Assume a new set of phases with mapping Φ_i → Φ_i for $i > 0$, -Φ_-i → Φ_i for $i < 0$, and Φ₀ = 0. Also mapping $a(i )\to \hat{a}(i )$ for $i > 0$, $a\ast ({ - i} )\to \hat{a}(i )$ for $i < 0$, and $\hat{a}(0 )= 0$.

(8)$${P_{intf}} = {|E |^2}\left\langle {\sum\limits_{i ={-} N}^N {\hat{a}(i )\exp ({j{\Phi _i}} )} } \right\rangle$$

Note that the effective distance between the 1^st and i^th surface (as defined before) is il_o for i > 0. Performing the mapping for Φ_i as above, it can be shown that Eq. (9) holds for all possible values of i:

(9)$${\Phi _i} = \frac{{2\pi \nu {l_o}i}}{c}$$

Physically speaking, for remote measurement, the light reflected from the i^th surface will be delayed by ${l_o}$i/c prior to arriving at the photodetector.

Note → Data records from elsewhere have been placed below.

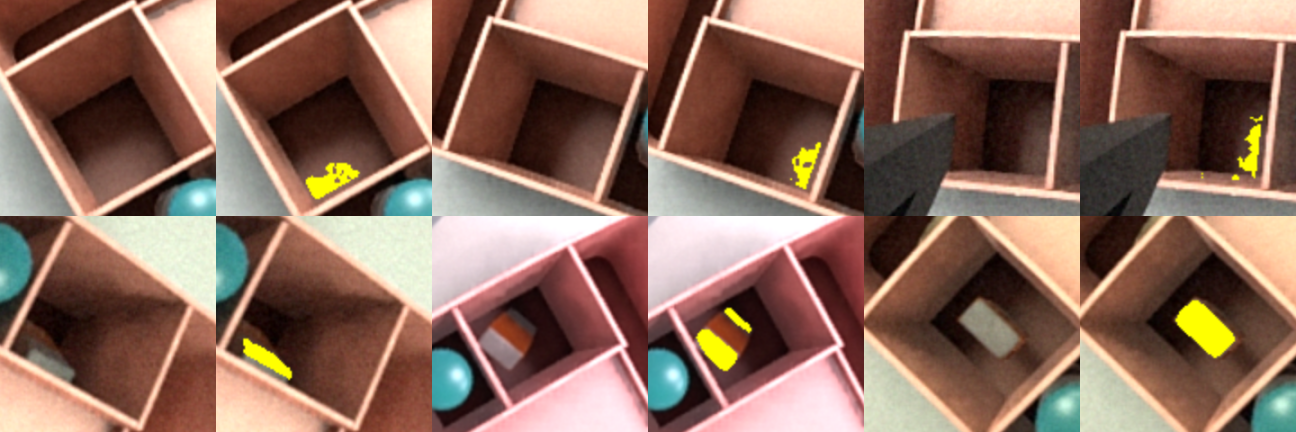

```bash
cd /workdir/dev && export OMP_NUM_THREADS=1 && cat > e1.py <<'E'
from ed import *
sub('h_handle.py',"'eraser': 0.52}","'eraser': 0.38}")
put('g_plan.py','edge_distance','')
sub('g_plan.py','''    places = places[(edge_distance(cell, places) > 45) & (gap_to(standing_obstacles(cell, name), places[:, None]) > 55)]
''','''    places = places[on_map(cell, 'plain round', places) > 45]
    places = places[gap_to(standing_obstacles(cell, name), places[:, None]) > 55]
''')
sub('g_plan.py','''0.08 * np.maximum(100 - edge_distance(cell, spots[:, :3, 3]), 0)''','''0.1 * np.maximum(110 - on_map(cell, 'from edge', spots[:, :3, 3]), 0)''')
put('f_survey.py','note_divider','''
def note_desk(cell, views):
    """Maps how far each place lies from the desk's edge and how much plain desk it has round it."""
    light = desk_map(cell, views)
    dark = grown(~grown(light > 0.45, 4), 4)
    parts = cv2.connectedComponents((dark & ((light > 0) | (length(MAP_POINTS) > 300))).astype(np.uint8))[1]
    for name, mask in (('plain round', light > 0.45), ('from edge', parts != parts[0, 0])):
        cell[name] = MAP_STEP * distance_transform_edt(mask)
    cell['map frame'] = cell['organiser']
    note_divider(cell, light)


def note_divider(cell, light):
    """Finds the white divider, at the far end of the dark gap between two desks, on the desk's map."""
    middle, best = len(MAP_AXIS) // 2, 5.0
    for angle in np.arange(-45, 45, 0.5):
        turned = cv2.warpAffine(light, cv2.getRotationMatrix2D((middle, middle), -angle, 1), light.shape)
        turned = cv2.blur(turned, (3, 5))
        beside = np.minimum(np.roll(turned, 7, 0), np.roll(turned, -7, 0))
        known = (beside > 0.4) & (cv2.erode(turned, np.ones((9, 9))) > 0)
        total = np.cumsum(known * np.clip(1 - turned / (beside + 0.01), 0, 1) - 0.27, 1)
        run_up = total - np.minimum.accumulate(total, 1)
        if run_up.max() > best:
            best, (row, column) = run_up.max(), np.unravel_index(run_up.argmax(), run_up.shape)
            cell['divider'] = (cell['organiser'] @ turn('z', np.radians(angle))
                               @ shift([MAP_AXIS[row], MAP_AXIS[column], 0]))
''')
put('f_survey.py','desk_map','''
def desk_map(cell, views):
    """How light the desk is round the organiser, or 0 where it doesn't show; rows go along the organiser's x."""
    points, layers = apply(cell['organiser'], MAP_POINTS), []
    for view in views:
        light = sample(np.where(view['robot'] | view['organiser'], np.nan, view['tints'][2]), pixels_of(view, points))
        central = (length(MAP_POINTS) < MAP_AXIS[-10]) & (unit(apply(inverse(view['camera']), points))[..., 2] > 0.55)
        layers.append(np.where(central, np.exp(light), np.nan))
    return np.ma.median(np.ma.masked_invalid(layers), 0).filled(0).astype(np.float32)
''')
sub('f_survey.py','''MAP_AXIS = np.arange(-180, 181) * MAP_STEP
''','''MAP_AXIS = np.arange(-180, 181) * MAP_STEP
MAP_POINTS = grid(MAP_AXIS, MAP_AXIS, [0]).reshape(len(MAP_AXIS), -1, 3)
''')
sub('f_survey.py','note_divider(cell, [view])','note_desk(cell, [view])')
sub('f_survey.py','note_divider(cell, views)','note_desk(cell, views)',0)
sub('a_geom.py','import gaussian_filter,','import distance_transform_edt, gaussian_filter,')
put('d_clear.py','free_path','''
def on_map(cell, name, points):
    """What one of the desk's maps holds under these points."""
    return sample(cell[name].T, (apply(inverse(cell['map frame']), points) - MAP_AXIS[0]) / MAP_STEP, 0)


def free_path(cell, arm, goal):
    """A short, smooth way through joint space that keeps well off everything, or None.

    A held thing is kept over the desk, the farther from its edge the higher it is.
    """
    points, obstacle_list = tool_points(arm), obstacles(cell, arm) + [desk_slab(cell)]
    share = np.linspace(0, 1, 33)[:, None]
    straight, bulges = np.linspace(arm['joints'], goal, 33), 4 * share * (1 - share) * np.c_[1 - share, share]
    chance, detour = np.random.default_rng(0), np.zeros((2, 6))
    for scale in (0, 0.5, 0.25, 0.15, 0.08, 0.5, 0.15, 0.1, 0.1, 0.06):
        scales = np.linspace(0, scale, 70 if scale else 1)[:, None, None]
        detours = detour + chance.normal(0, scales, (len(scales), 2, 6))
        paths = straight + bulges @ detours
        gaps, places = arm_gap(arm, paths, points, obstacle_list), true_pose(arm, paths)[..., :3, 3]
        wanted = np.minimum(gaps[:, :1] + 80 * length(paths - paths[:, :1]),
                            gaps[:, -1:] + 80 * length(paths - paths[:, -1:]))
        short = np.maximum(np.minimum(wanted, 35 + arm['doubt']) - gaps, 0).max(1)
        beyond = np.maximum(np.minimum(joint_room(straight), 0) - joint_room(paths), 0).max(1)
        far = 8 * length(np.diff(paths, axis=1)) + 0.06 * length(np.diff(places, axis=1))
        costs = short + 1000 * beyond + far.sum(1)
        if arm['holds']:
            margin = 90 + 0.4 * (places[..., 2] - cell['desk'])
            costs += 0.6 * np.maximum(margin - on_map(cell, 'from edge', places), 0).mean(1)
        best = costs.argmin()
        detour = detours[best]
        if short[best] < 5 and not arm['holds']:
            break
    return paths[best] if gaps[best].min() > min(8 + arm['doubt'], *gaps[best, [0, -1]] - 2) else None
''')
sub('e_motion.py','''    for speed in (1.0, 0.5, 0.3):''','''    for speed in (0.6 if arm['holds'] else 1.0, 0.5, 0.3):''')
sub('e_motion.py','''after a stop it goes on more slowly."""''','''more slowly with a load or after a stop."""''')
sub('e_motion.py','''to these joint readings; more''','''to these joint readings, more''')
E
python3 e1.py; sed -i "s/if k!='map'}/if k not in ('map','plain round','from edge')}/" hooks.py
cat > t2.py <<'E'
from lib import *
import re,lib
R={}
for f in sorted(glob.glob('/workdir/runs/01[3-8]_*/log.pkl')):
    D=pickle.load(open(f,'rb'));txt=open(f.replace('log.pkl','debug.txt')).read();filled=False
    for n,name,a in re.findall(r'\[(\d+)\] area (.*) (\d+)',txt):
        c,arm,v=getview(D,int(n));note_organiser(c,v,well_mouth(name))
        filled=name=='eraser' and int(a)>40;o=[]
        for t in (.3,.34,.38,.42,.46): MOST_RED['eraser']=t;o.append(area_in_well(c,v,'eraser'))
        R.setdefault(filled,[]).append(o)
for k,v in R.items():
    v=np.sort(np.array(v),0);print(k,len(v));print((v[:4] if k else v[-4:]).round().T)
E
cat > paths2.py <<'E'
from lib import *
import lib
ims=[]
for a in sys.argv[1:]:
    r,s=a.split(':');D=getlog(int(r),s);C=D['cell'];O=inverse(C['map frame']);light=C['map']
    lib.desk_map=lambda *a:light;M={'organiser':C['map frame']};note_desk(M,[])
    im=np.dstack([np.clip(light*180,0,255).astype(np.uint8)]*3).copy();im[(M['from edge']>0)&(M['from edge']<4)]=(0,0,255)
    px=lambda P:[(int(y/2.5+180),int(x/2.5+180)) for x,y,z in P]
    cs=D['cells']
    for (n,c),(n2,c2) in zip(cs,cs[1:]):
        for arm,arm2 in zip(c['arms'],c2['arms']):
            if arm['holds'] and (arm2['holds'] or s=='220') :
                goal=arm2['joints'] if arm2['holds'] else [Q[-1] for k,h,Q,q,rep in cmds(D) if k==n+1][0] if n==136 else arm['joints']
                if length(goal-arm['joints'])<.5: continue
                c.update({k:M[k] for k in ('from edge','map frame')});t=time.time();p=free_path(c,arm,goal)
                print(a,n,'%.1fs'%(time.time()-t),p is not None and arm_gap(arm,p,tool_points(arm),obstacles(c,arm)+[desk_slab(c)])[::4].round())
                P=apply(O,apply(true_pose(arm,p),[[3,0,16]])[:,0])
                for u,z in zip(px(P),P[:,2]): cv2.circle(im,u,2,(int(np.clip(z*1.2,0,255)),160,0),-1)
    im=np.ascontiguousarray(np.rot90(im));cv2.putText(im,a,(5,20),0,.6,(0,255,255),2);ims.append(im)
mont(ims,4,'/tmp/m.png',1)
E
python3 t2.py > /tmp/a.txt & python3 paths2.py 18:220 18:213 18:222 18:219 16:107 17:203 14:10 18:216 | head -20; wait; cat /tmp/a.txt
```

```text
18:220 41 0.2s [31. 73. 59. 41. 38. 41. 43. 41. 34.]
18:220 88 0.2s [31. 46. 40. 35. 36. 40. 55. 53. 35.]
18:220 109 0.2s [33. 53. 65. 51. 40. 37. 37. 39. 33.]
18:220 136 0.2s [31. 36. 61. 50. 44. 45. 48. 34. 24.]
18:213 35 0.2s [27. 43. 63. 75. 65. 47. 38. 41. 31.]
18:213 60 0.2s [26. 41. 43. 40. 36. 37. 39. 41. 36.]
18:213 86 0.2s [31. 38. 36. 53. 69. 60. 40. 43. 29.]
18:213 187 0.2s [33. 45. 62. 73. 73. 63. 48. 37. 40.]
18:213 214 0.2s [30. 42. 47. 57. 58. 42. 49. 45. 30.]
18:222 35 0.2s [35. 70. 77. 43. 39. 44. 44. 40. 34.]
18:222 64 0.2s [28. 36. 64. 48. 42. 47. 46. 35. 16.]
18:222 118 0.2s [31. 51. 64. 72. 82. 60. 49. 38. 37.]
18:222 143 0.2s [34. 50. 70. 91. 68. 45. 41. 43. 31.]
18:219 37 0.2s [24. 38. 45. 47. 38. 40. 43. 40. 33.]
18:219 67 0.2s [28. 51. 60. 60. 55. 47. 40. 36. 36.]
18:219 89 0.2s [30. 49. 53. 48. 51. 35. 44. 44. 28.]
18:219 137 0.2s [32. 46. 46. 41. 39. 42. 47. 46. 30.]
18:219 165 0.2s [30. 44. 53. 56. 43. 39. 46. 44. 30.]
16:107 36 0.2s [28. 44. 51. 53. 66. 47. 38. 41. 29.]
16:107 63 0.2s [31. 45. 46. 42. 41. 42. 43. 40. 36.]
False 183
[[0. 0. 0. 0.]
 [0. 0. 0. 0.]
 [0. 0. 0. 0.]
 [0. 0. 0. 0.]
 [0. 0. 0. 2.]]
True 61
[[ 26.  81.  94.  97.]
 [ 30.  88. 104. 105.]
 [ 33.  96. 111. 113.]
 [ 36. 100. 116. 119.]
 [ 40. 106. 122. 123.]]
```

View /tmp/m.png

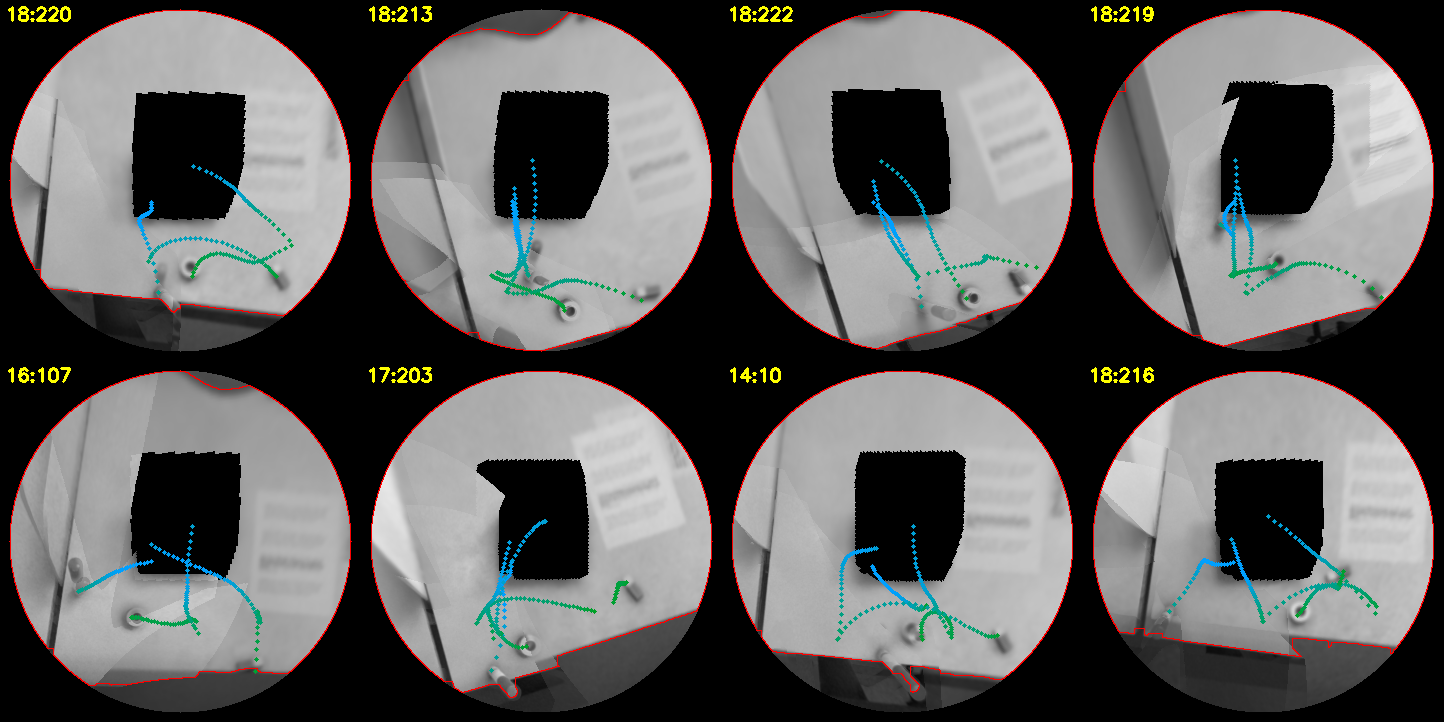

Consequently, the finite integration time of the photodetector must be considered, since the net integration time will be reduced for light from surfaces deeper in the sample. Assuming Δt to be the time for which the laser is active for a given frequency the interference power measured by the system will be:

(10)$${P_{intf}} = {|E |^2}\sum\limits_{i ={-} N}^N {\int\limits_{\frac{{{l_o}i}}{c}}^{\Delta t} {\hat{a}(i )\exp \left( {\frac{{j2\pi \nu {l_o}i}}{c}} \right)} } \textrm{ }dt$$

For many applications, it is safe to assume that loN/c << Δt, as the integration time of the detector to measure one frequency point in the sweep (∼100 µs) is significantly more than the time taken by light to travel as long as a kilometer ($ < $5 µs). Furthermore, in the case that the integration time cannot be neglected, the area of the integral and ∣E∣² can be corrected by normalizing $\hat{a}(i )$, which we represent as $\bar{a}(i )$:

(11)$${P_{intf}} = \sum\limits_{i ={-} N}^N {\bar{a}(i )\exp \left( {\frac{{j2\pi \nu {l_o}i}}{c}} \right)}$$

Next, the discrete nature of the frequency characterization must be considered. For a swept laser, we can measure discrete frequencies directly with a photodetector, whereas for a broadband source the spectral power density can be characterized by a spectrum analyzer. In either case, as we have 2N+1 terms in the summation, we must measure the interference term at 2N+1 frequencies with resolution $\nu_{o} $. For an integer k in [0, 2N]

(12)$$\nu = {\nu _o}k$$

Usually, the frequency sweep would not start from ν = 0, but we ignore an offset term in Eq. (12) as it would only contribute to a constant phase term in Eq. (11) and can be omitted as a scaling factor. To comply with the Nyquist sampling condition, which is the result of the Nyquist-Shannon sampling theorem, the frequency resolution is chosen such that $\nu_{o} $lo/c= (2N+1)^-1 and the laser measures at 2N+1 points. Then the discretized version of the interference term is given by:

(13)$${P_{intf}} = \sum\limits_{i ={-} N}^N {\bar{a}(i )\exp \left( {\frac{{j2\pi }}{{2N + 1}}ki} \right)}$$

Equation (13) represents the inverse Discrete Fourier Transform relationship between the measured power and reflection coefficients that forms the basis of FD-OCT. Consequently, taking the 2N+1 point DFT of P_intf gives back the depth information of the object. Note that only the positive part of $\bar{a}$ is needed to obtain $a$. The i’s for which a(i) is non-zero can be used to calculate the optical distance (being ilo), while the a(i)’s can be used to calculate the refractive index using the Fresnel equations.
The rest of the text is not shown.